Le lieutenant Taanb-Ouhrin leva les yeux au ciel et soupira.

- Capitaine... hem... peut-être la mémoire vous fait-elle défaut, mais je dois à la vérité de rappeler que vous avez été plus ou moins impliqué dans la perte de tous ces membres d'équipage.
- Moi ? Non, tu rigoles ?
- Je n'ai pas pour habitude de plaisanter, Capitaine. La disparition de Mâha-nou, par exemple, est survenue à l'issue d'une beuverie que vous avez organisée avec une partie du personnel navigant.
- Bof ! C'était juste histoire de leur faire goûter la petite liqueur de prune que je distille dans mon alambic ! Pas de quoi fouetter un chat !
- Hem... A part que le glycol que vous utilisez pour cela a donné un mal de tête carabiné à Mâha-nou. Et vu que le Docteur Scoot lui-même ne se sentait pas très bien, vous avez voulu le remplacer au pied levé et lui proposer vos soins !
- Hé, hé ! Qui ne rêverait pas de jouer au docteur avec Mâha-nou, hein ?
- Le seul souci, Capitaine, c'est que vous lui avez proposé de passer un examen IRM pour vérifier l'état de son cerveau.
- Ah ? Eh bé, ça partait d'un bon sentiment, non ?
- Capitaine, malgré le respect que je dois à votre grade, permettez-moi de vous dire que quand on ne sait pas faire la différence entre un appareil IRM et un lance-torpille, on s'abstient de jouer avec le matériel ! Mâha-nou doit encore flotter quelque part dans l'espace intergalactique à des années-lumière d'ici depuis des mois !

Le capitaine Saoul-Fifre se gratta l'occiput, puis les aisselles, semant la panique parmi la vermine qu'il avait amené de Terre avec lui.

- Bah, l'erreur est humaine, hein, d'autant que je n'ai plus les idées très claires sur ce qu'il s'est passé ce soir-là... Au fait, ça me fait penser qu'il fait soif, là ! Et si on se prenait un petit jaune ?
- Capitaine ! Dois-je vous rappeler que la pédophilie, que ce soit ou non avec un petit asiate, est prohibée dans tout l'espace fédéral ?
- Mouhahaha ! T'es trop con, Tantan ! Elle est bien bonne celle-là ! Je sens qu'on a pas fini de rigoler avec toi pendant cette mission !

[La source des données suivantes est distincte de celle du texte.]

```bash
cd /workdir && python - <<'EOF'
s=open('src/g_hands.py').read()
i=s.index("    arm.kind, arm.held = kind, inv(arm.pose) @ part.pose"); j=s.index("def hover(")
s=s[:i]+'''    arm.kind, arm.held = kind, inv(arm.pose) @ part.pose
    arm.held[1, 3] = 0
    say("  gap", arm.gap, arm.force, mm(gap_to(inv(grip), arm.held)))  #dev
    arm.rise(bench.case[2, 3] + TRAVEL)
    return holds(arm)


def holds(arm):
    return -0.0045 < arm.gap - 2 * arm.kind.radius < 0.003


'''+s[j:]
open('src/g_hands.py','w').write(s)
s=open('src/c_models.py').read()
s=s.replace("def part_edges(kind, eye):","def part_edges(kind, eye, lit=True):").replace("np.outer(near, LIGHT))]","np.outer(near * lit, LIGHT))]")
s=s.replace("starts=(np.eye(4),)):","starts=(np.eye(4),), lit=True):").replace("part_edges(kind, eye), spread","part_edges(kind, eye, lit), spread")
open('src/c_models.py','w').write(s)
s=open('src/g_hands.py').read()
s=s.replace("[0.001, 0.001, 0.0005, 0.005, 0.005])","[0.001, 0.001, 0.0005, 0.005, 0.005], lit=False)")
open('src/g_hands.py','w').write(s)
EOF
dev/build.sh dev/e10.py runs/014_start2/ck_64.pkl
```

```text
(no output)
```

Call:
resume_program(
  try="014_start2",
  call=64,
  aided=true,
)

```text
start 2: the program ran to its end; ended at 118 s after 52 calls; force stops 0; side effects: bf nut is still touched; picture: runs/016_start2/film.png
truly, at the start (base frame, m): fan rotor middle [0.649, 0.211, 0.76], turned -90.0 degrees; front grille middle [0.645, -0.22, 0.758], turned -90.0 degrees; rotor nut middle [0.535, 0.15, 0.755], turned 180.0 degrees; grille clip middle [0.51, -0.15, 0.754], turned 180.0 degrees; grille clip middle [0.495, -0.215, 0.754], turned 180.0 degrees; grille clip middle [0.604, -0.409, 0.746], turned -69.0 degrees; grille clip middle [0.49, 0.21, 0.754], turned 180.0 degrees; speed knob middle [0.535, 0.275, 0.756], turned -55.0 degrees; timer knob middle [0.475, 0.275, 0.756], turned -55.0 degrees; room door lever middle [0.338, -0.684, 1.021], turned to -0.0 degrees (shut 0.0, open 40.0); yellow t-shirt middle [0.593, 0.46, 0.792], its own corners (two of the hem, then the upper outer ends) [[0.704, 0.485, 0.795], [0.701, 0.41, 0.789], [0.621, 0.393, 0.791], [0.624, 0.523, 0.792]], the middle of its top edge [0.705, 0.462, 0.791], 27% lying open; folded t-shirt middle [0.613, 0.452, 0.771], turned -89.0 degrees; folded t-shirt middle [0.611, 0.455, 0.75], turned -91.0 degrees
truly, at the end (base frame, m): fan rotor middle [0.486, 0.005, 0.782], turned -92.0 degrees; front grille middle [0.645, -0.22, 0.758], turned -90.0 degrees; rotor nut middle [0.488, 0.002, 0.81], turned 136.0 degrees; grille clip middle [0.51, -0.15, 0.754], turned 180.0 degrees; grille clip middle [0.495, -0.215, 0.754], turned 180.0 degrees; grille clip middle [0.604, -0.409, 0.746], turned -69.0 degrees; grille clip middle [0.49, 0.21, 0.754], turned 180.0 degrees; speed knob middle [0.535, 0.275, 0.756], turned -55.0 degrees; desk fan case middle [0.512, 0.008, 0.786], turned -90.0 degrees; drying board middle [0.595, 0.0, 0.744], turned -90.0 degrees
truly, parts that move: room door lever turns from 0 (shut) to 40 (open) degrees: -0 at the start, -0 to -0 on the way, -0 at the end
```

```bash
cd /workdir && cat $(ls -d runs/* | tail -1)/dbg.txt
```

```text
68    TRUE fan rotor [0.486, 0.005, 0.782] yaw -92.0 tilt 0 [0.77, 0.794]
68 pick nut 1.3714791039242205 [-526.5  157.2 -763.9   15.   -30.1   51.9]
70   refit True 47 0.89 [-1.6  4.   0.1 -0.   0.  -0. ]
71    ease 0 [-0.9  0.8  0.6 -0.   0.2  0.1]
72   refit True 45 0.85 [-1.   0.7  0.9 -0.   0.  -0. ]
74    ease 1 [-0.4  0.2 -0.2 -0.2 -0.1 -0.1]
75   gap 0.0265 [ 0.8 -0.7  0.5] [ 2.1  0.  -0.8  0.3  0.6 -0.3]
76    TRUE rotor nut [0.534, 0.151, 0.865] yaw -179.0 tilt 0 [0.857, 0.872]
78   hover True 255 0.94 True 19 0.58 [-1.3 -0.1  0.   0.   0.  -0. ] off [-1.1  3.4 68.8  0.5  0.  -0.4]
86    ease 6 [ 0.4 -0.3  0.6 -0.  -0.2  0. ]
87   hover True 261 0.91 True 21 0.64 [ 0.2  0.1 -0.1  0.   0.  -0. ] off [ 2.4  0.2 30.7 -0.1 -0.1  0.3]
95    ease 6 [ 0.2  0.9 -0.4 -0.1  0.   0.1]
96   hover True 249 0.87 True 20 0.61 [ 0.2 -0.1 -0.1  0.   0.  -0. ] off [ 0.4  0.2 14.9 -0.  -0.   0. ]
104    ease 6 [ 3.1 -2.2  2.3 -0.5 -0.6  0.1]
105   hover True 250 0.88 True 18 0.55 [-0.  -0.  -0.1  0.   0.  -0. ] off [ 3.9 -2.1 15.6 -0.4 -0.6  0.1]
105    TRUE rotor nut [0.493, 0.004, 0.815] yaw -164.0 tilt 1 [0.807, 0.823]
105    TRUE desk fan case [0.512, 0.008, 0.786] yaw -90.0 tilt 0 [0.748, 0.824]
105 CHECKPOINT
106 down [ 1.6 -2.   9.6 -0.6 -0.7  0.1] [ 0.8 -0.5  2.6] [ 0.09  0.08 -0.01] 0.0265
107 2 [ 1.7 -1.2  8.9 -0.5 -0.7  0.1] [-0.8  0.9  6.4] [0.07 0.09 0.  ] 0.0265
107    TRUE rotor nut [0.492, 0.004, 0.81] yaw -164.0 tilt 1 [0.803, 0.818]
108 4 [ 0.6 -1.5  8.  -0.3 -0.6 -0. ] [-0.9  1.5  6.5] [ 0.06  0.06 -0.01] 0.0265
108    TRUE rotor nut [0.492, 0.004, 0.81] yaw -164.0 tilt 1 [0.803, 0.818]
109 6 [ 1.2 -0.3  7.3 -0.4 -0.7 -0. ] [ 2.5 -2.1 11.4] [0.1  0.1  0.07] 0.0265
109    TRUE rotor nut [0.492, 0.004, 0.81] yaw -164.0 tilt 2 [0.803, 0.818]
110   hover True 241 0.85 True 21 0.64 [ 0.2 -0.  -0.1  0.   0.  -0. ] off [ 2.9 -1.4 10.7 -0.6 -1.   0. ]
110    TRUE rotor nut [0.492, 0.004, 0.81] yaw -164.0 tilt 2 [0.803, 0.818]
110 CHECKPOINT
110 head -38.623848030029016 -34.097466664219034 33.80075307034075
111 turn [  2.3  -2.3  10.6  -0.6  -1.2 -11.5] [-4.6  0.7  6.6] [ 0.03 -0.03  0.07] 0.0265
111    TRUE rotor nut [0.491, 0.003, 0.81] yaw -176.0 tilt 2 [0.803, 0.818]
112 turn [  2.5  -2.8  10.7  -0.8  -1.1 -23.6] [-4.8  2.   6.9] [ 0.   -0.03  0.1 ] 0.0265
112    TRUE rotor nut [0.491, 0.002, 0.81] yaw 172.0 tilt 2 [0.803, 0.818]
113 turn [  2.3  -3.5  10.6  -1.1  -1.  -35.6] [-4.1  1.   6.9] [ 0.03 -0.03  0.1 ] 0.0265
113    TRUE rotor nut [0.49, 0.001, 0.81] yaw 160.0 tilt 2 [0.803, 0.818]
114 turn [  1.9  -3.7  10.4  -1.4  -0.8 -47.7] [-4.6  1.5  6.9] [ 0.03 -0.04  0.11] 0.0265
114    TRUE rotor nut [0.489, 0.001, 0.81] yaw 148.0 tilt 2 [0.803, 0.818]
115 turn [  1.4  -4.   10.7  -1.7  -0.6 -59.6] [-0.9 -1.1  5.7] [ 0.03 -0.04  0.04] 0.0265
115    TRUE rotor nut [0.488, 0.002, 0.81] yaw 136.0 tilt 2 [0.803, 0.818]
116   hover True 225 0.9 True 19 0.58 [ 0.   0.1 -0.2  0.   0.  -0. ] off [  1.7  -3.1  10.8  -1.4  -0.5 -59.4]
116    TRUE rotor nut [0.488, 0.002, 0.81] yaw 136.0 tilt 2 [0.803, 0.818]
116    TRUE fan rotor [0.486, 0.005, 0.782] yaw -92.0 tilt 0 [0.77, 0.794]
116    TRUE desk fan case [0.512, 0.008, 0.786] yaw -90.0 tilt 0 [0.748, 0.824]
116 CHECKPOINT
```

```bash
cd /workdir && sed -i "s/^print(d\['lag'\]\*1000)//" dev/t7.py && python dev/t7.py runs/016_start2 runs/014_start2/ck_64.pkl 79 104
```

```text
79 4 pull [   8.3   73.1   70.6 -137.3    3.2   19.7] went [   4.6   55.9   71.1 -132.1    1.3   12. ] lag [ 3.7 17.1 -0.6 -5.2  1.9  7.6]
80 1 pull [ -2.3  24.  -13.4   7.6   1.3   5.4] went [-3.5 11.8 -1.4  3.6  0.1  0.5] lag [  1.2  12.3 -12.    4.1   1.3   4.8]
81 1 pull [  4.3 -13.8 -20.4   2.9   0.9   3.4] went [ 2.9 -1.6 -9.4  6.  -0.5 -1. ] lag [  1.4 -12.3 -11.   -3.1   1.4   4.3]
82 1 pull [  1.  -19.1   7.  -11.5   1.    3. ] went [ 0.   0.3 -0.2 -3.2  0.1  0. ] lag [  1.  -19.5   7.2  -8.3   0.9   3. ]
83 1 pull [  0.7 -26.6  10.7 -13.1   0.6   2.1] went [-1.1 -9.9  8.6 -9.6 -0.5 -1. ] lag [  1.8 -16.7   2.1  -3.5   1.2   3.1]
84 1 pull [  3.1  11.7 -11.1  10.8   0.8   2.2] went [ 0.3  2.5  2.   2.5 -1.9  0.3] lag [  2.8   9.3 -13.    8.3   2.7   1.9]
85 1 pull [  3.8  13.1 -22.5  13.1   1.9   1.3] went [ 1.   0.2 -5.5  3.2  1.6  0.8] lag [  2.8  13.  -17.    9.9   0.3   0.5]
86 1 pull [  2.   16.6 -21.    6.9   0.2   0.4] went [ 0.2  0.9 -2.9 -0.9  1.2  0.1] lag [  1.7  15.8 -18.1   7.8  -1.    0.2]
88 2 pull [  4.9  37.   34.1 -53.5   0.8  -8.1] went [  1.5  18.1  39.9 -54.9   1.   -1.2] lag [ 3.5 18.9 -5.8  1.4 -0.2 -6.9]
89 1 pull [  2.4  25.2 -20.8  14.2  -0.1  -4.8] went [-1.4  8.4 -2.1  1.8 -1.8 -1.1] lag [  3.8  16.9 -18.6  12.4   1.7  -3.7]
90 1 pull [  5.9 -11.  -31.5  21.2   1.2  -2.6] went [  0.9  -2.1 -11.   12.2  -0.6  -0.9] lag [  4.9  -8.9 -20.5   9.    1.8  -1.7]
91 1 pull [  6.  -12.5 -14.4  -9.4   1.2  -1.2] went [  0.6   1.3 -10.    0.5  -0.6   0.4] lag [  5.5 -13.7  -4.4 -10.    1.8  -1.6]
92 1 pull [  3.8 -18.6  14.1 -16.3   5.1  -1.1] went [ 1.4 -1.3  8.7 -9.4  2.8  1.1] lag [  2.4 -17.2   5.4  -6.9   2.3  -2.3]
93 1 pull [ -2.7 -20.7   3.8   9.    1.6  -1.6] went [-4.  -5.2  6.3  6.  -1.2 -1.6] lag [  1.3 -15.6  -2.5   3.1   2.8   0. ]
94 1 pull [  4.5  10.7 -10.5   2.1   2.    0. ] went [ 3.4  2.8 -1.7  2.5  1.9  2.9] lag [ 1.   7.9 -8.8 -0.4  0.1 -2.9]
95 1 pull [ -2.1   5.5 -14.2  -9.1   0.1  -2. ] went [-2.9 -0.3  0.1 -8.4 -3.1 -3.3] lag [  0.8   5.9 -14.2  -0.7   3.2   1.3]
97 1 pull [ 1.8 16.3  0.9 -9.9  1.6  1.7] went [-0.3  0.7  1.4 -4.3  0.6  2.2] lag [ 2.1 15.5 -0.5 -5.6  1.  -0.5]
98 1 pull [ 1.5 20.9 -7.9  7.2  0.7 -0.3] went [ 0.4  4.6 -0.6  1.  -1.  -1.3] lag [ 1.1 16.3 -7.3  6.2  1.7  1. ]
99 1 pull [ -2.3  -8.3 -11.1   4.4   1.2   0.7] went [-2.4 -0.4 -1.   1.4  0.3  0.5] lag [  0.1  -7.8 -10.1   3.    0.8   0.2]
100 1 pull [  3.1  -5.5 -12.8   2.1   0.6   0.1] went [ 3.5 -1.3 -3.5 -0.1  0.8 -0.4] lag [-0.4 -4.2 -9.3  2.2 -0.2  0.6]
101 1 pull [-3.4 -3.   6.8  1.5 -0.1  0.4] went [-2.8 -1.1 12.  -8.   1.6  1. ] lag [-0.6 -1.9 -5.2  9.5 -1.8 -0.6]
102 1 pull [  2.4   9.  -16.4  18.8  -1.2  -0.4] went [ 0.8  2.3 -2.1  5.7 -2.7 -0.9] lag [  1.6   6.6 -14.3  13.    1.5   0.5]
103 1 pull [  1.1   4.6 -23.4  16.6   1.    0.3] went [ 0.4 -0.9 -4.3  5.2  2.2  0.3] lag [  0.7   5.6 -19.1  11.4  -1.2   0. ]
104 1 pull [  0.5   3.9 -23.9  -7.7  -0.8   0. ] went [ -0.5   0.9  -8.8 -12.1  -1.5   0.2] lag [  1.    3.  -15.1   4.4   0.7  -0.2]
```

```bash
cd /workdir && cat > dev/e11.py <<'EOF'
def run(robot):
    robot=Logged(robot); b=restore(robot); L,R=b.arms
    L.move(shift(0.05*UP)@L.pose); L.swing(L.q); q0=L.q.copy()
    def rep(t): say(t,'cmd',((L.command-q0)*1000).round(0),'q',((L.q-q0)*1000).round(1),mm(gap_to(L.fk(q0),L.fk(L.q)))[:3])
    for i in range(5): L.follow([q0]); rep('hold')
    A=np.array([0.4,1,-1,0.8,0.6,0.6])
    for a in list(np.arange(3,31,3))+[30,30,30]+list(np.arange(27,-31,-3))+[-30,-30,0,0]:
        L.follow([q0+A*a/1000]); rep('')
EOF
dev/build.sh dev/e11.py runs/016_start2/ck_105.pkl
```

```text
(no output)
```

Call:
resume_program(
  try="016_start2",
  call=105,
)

En quittant, livide, la cabine de son capitaine, Taanb-Ouhrin ne partageait pas vraiment cet avis : la mission risquait d'être longue, tristement longue ! Il se demandait même si déclencher le dispositif d'auto-destruction du Blogborygmus ne serait pas un fier service à rendre à la Fédération intergalactique !

Il regagna sa propre cabine, les épaules basses, pendant que le vaisseau s'enfonçait plus encore dans de sombres espaces inexplorés.